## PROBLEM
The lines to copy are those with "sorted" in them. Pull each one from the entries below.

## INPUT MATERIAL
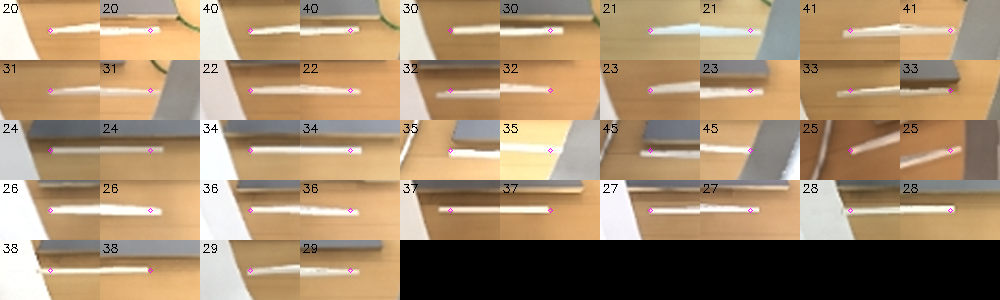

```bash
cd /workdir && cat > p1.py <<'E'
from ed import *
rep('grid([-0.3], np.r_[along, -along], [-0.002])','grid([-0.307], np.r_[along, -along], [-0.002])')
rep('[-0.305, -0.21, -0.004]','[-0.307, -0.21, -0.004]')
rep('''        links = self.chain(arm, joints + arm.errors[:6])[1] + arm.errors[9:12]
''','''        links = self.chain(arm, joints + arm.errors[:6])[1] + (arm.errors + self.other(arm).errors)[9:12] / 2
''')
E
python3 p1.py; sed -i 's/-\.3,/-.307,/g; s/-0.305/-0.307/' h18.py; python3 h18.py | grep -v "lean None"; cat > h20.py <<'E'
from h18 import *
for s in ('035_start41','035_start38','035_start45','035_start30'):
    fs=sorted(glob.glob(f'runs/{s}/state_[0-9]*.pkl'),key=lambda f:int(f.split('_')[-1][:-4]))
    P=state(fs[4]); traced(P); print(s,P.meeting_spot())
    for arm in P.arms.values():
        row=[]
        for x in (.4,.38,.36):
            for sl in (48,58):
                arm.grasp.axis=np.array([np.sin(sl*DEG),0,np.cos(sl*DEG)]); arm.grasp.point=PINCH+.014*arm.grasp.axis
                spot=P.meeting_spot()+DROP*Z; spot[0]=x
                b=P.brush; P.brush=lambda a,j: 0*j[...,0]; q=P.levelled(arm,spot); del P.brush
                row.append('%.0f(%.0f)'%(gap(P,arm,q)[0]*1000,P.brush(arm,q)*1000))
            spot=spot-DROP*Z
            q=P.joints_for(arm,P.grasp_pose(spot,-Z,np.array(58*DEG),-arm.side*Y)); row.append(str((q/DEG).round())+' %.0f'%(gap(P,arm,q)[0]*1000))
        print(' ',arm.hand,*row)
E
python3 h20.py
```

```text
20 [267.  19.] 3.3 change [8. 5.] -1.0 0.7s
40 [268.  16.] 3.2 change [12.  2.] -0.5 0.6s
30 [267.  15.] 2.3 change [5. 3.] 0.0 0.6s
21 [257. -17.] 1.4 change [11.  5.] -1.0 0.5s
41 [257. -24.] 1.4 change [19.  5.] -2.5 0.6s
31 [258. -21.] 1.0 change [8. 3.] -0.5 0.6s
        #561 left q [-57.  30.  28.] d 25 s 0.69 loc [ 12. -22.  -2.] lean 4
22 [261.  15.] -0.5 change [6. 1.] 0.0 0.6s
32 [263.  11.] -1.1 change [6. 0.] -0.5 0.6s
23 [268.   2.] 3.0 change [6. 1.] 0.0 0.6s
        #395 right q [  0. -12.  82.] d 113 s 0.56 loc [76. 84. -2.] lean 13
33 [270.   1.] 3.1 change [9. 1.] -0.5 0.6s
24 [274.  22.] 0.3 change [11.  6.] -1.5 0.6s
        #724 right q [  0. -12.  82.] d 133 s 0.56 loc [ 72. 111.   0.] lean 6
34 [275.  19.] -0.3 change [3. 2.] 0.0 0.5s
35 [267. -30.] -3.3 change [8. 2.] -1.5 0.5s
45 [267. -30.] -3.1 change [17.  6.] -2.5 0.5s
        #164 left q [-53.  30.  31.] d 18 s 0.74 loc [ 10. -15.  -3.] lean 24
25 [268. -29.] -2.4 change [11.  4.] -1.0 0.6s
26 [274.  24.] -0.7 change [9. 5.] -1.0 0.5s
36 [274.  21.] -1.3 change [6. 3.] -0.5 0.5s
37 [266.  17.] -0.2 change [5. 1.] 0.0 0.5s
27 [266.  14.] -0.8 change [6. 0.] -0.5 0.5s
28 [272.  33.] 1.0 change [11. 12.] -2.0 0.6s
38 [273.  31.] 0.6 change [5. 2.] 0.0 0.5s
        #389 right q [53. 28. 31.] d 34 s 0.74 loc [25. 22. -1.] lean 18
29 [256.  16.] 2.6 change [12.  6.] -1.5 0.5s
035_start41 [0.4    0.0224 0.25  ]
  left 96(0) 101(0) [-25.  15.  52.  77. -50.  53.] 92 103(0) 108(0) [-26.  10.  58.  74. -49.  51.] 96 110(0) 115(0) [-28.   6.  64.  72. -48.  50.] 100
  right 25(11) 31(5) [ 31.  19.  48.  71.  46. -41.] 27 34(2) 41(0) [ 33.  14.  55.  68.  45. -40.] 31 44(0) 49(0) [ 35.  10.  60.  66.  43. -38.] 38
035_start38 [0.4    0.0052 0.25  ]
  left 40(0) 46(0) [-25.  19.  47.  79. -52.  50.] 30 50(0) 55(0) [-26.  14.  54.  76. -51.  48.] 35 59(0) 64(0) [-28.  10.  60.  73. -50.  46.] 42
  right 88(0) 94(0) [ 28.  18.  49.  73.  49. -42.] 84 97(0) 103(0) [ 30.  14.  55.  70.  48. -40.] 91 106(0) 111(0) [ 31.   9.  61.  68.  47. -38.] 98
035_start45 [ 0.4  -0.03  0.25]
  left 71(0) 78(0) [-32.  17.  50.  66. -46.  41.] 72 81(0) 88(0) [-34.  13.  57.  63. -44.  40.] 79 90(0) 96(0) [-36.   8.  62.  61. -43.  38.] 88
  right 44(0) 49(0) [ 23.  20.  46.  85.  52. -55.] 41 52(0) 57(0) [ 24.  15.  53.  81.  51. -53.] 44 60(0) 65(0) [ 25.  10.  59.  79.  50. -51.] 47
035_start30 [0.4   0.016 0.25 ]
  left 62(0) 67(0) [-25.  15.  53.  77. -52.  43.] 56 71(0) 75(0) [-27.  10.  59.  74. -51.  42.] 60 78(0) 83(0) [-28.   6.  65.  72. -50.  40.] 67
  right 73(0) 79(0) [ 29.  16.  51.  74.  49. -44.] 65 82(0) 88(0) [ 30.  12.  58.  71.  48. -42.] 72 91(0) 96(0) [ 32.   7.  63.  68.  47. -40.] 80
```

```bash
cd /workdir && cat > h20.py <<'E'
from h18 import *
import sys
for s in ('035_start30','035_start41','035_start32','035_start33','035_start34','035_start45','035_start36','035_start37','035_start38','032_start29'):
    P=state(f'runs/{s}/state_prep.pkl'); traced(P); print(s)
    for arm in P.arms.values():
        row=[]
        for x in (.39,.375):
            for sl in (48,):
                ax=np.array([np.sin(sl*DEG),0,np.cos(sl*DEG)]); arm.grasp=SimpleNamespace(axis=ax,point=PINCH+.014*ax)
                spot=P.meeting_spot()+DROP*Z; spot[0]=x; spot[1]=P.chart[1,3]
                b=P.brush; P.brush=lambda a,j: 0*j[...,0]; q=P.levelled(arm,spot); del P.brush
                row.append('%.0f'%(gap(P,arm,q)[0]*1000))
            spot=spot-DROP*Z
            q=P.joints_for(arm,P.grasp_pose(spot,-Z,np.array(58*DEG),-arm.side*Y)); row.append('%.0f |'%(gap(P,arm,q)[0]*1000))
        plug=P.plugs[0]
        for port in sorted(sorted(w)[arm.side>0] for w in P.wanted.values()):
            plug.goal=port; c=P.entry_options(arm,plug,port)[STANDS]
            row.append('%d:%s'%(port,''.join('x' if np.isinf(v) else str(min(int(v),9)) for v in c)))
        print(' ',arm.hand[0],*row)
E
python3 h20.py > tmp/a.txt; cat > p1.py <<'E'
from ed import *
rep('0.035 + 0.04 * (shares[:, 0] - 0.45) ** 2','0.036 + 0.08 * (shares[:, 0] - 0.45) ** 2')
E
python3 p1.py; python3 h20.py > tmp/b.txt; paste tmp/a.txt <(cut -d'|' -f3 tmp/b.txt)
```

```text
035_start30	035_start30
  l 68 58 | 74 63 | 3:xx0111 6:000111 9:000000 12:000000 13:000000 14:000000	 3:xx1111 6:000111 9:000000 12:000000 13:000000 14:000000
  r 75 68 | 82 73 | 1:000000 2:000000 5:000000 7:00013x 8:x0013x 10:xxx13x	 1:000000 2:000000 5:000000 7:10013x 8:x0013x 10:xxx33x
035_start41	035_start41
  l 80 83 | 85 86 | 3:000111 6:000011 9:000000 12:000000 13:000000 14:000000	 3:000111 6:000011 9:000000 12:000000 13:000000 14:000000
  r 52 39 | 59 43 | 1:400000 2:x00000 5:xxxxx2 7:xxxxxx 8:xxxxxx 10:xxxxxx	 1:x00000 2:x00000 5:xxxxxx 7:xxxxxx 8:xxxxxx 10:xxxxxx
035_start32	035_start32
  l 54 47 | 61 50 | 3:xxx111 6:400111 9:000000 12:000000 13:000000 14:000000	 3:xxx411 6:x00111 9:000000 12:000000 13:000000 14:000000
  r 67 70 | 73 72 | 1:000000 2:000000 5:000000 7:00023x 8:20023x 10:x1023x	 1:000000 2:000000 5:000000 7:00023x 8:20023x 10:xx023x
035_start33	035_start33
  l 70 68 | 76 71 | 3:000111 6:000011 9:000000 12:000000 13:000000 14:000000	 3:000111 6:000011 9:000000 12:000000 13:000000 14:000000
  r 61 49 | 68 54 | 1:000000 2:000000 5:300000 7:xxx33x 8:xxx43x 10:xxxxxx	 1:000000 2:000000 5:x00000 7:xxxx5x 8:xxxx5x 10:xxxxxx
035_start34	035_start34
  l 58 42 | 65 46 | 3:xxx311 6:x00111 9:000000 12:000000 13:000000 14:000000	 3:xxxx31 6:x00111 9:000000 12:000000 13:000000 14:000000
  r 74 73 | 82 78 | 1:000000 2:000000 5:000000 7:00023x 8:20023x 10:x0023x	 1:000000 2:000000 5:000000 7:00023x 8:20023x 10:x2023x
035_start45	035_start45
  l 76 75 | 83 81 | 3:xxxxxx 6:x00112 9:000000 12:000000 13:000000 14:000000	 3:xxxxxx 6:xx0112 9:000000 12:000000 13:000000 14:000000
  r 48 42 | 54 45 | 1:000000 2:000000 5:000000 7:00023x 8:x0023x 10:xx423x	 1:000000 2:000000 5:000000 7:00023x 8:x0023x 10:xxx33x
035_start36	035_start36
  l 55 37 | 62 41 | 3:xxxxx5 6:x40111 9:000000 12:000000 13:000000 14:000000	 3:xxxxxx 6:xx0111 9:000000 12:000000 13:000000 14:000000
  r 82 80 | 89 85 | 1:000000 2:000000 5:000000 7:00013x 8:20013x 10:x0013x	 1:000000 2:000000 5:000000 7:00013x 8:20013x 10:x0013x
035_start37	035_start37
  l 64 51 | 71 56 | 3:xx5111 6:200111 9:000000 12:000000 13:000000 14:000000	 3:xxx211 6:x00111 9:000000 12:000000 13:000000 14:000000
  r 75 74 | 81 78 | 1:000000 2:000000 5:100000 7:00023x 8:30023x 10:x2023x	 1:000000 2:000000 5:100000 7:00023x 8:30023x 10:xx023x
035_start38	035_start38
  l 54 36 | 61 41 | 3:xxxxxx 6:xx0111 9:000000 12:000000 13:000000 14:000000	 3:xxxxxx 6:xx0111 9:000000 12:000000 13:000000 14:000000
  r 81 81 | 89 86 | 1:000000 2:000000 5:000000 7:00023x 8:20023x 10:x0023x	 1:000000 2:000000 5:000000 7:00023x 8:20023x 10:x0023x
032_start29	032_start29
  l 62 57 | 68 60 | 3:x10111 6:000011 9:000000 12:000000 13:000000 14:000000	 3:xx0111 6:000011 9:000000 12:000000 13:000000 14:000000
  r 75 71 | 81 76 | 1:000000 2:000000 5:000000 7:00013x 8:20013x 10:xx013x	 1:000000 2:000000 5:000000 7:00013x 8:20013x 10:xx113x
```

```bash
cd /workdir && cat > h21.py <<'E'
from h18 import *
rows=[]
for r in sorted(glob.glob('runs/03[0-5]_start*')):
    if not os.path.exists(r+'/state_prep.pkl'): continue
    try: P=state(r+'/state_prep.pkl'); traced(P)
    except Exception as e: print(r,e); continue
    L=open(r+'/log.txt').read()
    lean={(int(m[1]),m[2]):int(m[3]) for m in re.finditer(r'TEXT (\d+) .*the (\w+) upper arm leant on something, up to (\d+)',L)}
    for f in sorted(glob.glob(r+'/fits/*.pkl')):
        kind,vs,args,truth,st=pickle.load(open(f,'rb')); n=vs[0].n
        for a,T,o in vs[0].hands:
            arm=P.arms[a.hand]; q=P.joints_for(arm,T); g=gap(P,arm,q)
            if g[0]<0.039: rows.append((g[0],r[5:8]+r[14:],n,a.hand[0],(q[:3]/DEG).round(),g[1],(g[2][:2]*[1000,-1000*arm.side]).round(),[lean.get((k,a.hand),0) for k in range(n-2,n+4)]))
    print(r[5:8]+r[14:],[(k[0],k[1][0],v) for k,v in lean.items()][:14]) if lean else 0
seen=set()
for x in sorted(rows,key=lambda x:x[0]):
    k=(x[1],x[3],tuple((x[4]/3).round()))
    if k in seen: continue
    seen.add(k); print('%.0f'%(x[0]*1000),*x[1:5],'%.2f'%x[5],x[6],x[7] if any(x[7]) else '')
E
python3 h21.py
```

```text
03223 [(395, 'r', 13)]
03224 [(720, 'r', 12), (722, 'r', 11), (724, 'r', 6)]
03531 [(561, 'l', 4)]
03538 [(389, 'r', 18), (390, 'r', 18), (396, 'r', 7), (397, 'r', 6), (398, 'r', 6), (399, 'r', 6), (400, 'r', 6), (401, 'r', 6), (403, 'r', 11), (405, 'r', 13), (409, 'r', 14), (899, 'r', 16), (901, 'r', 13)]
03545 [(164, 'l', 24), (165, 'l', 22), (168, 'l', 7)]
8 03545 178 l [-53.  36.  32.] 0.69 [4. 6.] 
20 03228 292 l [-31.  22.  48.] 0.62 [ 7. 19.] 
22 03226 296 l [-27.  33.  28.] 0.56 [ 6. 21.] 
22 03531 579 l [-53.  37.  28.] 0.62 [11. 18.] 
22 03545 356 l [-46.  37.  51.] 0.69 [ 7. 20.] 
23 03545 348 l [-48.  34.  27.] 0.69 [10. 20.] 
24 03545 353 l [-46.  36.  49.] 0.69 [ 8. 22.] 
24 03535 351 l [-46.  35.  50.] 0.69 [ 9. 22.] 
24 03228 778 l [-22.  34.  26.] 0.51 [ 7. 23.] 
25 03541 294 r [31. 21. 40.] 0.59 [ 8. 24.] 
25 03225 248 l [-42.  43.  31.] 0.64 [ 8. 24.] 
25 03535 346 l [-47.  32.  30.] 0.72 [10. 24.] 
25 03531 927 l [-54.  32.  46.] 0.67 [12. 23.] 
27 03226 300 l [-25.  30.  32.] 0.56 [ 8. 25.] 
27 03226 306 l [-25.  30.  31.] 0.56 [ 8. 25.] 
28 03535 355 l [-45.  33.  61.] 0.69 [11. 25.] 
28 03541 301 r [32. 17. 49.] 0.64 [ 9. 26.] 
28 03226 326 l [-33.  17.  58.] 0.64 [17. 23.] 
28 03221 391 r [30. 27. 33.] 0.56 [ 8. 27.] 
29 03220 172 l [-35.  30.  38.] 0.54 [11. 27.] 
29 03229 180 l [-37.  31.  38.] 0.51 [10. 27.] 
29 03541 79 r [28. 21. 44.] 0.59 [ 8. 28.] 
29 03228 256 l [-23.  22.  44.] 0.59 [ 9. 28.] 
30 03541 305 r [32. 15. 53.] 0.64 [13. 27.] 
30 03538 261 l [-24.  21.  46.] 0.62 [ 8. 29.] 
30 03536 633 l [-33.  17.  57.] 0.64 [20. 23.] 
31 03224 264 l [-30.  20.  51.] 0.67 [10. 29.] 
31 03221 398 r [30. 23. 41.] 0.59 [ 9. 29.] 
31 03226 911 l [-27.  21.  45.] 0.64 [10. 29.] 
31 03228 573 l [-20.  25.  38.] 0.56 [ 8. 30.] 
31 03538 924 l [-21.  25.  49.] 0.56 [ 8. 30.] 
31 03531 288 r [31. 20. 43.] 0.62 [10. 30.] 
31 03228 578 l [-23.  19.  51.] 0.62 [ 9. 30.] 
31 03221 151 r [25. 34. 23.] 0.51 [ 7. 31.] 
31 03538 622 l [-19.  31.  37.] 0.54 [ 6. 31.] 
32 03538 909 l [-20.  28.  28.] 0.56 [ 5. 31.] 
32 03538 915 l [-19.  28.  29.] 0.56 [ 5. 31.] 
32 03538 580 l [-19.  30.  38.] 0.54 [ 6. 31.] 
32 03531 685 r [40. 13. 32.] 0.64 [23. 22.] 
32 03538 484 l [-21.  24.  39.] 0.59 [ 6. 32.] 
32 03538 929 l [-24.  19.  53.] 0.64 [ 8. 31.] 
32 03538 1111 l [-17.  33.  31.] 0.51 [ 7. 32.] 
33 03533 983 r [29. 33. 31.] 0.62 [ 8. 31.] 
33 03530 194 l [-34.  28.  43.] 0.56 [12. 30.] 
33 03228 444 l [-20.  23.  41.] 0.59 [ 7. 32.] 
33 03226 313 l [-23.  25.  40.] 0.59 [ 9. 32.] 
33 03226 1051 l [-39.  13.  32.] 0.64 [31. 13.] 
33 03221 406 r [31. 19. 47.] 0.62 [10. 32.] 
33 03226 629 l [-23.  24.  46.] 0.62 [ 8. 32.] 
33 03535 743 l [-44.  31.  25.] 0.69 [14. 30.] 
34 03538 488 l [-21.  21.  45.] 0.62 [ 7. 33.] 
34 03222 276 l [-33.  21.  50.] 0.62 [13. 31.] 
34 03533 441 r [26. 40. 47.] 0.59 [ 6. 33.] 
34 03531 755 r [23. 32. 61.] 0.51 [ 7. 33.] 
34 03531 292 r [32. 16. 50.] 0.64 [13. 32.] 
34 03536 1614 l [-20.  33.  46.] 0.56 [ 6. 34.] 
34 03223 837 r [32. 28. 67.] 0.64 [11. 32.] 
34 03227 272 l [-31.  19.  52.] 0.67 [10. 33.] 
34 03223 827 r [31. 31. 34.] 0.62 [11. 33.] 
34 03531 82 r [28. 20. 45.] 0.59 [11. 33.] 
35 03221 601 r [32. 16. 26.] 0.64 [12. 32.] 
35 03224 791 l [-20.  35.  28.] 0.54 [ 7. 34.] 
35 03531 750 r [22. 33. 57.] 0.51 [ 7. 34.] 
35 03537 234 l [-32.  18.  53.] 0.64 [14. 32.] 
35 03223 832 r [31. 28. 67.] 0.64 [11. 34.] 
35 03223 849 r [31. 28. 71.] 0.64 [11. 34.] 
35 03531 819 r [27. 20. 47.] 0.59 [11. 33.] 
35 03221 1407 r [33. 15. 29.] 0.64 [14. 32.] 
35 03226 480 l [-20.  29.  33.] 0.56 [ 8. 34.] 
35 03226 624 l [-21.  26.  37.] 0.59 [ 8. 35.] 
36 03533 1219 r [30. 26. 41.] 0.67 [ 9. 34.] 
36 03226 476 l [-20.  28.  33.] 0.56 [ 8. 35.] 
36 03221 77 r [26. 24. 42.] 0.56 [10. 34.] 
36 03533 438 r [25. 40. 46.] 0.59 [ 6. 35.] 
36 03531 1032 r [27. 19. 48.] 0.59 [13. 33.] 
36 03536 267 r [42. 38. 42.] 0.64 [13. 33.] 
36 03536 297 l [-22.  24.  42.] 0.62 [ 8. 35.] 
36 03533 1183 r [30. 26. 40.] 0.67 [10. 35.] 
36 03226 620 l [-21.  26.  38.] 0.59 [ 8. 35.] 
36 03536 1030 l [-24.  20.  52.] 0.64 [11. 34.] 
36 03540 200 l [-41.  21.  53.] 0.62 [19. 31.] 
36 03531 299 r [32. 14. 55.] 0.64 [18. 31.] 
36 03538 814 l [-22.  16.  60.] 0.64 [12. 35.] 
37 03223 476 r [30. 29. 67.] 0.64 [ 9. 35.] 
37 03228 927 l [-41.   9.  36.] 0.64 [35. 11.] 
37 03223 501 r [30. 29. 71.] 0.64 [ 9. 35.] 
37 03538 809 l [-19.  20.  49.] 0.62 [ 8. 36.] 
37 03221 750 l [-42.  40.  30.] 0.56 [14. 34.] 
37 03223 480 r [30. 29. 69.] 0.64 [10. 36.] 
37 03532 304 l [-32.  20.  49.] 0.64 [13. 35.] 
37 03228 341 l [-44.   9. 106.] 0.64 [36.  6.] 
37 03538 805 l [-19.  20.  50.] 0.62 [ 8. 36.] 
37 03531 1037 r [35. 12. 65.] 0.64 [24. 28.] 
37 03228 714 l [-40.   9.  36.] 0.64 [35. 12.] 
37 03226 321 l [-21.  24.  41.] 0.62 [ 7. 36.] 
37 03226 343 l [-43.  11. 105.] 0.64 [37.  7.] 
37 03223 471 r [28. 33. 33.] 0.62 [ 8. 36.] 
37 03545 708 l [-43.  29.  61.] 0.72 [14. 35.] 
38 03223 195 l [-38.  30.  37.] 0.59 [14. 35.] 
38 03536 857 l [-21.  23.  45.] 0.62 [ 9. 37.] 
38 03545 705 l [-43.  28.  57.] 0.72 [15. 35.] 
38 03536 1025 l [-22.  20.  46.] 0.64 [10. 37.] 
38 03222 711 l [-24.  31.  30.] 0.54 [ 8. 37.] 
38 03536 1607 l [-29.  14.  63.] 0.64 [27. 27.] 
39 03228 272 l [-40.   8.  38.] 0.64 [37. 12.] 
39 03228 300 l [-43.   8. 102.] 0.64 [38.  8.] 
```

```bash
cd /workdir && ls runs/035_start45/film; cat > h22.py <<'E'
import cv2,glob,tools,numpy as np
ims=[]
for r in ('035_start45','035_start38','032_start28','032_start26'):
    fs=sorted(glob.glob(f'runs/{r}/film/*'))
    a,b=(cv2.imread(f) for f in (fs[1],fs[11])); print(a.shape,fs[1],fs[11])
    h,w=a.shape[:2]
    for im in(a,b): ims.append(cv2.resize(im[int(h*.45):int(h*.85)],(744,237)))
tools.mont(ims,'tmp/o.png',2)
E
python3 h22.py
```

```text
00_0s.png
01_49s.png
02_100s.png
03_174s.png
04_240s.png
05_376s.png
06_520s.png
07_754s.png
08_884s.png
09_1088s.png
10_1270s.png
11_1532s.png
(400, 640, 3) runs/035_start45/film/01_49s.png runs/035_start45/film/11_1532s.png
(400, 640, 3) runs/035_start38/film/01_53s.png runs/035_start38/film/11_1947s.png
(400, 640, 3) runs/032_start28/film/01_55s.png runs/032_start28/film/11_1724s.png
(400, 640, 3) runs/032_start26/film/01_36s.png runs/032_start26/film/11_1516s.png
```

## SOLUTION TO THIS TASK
    fs=sorted(glob.glob(f'runs/{s}/state_[0-9]*.pkl'),key=lambda f:int(f.split('_')[-1][:-4]))
        for port in sorted(sorted(w)[arm.side>0] for w in P.wanted.values()):
for r in sorted(glob.glob('runs/03[0-5]_start*')):
    for f in sorted(glob.glob(r+'/fits/*.pkl')):
for x in sorted(rows,key=lambda x:x[0]):
    fs=sorted(glob.glob(f'runs/{r}/film/*'))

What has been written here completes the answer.